コーヒーを作っている間、店内を見渡していた男性はこう言った。
「綺麗なお店で落ち着きますね」
褒められて嬉しい気持ちになった。
コーヒーができたので男性の元へ運ぶ。
「コーヒーお待たせしました。」
「ありがとう」
「ごゆっくりどうぞ」
男性は美味しそうに飲んでくれている。
その後、会話もなく、
「ごちそうさま。また来ます」
と言って帰って行った。
また新しいお客さんが来た。
40代後半くらいの女性で、 スーツを着ていることから、
どこかに「行く」のか、「帰る」のかわからなかった。
店内を見渡していた女性はこう言った。
「落ち着いた雰囲気で良いわね」
「ありがとうございます」
「あら、あなた若いのね」
「今年で31になりました」
「私は、42歳になるわ」
「そうなんですね」

いろんなお客さんが来るな。
でも、やっぱり一番多いのは常連さんだよね。
そんなことを考えながら、次のお客さんの接客を始めた。
30代前半の男性。この人も常連さんだ。
名前は知らないけど。
彼はカウンター席に座り、コーヒーを頼んだ。
しばらくすると、彼が話し始めた。
「あの、ちょっと相談に乗って欲しいことがあるんですが……」
「私にですか?」
「はい。えっと、まずは自己紹介から。
僕は34歳の会社員なんですが、ある人に恋をしてまして……」
「はぁ」
恋愛の話か。
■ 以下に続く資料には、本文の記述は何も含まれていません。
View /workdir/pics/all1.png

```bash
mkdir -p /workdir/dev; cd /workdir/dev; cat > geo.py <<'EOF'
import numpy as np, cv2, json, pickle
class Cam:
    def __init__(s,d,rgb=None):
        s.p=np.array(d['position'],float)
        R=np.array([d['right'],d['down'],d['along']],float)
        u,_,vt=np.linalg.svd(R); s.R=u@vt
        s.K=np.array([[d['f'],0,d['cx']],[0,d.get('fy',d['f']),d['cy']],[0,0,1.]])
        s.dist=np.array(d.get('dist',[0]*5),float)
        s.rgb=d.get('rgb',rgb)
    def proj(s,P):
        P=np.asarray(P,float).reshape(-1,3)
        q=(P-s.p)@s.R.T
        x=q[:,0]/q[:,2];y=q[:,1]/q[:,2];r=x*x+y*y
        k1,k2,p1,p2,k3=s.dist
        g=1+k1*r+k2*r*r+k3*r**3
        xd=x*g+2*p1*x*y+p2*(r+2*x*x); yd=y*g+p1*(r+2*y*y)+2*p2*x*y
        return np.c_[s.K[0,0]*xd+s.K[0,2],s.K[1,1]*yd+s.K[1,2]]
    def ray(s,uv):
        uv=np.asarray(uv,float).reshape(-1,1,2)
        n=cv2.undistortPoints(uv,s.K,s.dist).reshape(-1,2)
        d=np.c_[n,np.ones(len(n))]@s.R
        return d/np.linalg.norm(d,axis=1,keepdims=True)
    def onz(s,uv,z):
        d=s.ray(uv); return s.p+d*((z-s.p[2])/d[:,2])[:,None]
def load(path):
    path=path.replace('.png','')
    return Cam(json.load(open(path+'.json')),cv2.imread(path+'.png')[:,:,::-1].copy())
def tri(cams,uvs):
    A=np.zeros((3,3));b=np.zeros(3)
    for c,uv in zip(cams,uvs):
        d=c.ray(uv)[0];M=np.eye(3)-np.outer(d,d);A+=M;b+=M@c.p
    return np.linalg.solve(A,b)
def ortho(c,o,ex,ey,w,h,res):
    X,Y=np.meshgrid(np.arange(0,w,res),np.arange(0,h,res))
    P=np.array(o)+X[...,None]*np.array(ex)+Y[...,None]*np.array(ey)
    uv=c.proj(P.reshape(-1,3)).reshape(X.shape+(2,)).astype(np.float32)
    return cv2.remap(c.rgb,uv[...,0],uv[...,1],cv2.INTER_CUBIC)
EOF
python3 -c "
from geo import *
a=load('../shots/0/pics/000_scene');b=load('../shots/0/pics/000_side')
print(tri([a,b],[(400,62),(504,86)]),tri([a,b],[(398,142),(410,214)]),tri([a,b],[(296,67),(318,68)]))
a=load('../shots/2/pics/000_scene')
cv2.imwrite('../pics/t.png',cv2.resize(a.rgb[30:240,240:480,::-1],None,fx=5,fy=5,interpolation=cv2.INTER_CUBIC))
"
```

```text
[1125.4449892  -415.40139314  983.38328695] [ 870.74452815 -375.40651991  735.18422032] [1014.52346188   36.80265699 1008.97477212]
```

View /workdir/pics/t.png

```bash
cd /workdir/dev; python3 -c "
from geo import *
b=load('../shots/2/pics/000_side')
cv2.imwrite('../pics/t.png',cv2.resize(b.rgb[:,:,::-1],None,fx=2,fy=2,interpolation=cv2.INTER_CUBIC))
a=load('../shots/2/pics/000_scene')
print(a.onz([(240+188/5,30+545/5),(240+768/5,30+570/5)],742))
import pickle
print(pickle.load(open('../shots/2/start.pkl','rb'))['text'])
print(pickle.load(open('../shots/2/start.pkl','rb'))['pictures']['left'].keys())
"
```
まあよくあることだよね。
「僕が好きな人は、仕事ができる人で尊敬してたんですよ。
でも、その人が最近ミスが多くて心配になってきて……」
「なるほど……」
「もしよかったら、アドバイス貰えないでしょうか?」
「うーん、難しい質問ですね。
その人のことよくわからないんでなんとも言えないんですが、
とりあえずその人の仕事ぶりをよく見てみたらどうでしょう」
「わかりました! 頑張ってみようと思います!」
「応援してます」
そして、男性は会計を済ませ、帰っていった。
今日はたくさん接客したので、疲れた。早く寝よう。